The amendments tightened penalties on human organ trading - Wikimedia Commons The amendments tightened penalties on human organ trading - Wikimedia Commons

International Organ transplantation center to be established in Egypt

Sun, Feb. 11, 2018
CAIRO – 11 February 2018: Ministry of Health and Population will establish the biggest international organ transplantation center in the Middle East at El-Sheikh Zayed Al-Nahyan Hospital, Cairo, according to an official from the Ministry of Health.

The official said that a first advanced research center for liver, bone marrow and kidney transplantation will be set up based on international systems to put an end to organ trafficking in Egypt.

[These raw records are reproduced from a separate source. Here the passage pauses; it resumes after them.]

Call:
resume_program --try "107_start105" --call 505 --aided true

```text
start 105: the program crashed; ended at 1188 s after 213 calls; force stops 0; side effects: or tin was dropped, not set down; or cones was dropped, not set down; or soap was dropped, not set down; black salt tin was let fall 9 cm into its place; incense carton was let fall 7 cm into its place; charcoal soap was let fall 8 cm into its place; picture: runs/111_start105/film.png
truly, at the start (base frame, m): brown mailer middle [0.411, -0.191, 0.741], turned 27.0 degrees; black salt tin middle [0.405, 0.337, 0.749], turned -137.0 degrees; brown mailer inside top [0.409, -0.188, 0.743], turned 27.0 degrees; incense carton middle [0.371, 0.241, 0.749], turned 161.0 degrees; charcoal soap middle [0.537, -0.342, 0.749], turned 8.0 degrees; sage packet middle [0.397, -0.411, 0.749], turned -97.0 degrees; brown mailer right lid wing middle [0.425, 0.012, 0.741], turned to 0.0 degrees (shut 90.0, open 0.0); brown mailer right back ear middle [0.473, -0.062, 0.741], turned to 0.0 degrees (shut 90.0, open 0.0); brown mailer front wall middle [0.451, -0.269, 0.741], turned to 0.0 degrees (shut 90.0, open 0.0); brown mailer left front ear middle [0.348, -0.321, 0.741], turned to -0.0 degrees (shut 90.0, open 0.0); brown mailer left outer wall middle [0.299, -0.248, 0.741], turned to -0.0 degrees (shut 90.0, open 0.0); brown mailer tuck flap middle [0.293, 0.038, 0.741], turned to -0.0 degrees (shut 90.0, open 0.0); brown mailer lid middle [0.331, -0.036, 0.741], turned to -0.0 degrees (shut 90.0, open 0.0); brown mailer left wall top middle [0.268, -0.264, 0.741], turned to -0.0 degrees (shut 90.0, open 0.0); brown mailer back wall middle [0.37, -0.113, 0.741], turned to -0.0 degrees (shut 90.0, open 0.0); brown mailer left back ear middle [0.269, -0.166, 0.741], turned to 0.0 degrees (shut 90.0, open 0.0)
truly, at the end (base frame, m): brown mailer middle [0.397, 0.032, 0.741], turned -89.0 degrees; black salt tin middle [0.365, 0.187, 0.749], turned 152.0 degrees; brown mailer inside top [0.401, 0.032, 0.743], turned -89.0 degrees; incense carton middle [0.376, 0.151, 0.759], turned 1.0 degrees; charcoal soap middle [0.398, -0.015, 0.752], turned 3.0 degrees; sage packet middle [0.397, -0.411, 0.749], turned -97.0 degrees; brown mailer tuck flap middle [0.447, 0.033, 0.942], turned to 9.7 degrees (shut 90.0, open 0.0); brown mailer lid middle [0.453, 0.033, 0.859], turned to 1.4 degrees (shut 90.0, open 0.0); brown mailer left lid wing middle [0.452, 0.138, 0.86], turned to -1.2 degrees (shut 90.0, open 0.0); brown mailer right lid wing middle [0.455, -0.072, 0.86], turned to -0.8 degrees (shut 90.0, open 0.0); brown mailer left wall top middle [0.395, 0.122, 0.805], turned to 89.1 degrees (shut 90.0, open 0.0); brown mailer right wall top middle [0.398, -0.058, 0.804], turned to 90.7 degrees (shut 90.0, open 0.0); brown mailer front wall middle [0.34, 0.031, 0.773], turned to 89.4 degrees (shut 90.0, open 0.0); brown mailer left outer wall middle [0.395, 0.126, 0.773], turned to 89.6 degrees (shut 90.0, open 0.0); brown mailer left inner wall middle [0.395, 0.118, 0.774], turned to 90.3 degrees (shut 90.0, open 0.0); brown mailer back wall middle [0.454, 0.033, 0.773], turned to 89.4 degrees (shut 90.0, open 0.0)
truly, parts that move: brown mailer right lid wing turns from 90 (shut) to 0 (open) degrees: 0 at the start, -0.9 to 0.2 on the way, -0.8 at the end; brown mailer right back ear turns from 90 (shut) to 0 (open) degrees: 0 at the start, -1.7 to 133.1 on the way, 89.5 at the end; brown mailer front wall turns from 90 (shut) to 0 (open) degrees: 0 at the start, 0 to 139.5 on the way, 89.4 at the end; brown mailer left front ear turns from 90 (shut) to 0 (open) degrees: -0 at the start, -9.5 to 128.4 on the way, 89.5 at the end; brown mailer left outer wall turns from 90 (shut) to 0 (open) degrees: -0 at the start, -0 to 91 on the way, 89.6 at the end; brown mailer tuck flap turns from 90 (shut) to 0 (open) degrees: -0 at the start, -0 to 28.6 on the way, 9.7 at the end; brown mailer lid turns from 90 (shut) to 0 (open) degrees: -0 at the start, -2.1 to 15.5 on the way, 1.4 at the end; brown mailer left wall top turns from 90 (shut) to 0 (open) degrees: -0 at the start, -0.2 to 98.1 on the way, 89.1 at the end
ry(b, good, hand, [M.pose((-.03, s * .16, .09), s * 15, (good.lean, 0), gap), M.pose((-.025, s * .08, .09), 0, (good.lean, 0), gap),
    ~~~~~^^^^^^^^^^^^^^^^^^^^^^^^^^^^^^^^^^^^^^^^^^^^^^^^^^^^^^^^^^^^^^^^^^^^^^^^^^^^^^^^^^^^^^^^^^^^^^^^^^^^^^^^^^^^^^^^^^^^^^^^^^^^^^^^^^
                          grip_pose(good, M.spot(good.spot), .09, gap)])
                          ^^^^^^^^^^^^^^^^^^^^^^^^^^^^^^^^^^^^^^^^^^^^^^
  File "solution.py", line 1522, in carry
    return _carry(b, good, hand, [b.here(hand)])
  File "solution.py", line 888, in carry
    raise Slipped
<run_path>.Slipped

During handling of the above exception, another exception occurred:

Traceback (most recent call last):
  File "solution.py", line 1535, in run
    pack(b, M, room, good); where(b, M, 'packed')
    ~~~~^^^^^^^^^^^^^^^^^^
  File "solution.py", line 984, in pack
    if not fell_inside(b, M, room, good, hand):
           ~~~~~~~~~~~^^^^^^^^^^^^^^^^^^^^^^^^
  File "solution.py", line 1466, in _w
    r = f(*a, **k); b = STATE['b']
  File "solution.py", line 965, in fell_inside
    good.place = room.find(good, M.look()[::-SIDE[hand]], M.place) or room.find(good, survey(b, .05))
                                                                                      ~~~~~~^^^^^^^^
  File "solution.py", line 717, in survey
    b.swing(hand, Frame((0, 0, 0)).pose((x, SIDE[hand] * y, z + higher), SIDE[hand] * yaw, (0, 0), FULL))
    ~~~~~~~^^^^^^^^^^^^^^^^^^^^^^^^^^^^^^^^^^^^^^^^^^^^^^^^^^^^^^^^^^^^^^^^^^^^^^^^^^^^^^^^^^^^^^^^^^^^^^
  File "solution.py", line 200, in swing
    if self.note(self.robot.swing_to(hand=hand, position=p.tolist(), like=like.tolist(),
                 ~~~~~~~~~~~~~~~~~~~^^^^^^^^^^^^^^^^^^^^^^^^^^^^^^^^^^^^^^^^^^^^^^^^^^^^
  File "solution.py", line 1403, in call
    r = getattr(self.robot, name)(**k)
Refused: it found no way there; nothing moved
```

He stated that the center will create a bank for donated organs from deceased donors.

Health Minister Ahmed Emad el-Din recently formed a high committee to prepare a report on the El-Sheikh Zayed Al-Nahyan Hospital’s potential to host the center in the futer, according to the official.

He added that the center will finance those who are least able to afford the transplantation surgery through a fund of which the capital exceeds LE 2 million.

In this regard, Head of the Central Administration for Free Treatment and Licenses Ali Mahrous, the rapporteur of the high committee, said that Din seeks to regulate organ and tissue transplants particularly from deceased to living patients.

Moreover, member of the health insurance draft committee Alaa Ghanam remarked that Egypt will subject organ transplantation centers in the coming period to state control in order to prevent organ trafficking in Egypt.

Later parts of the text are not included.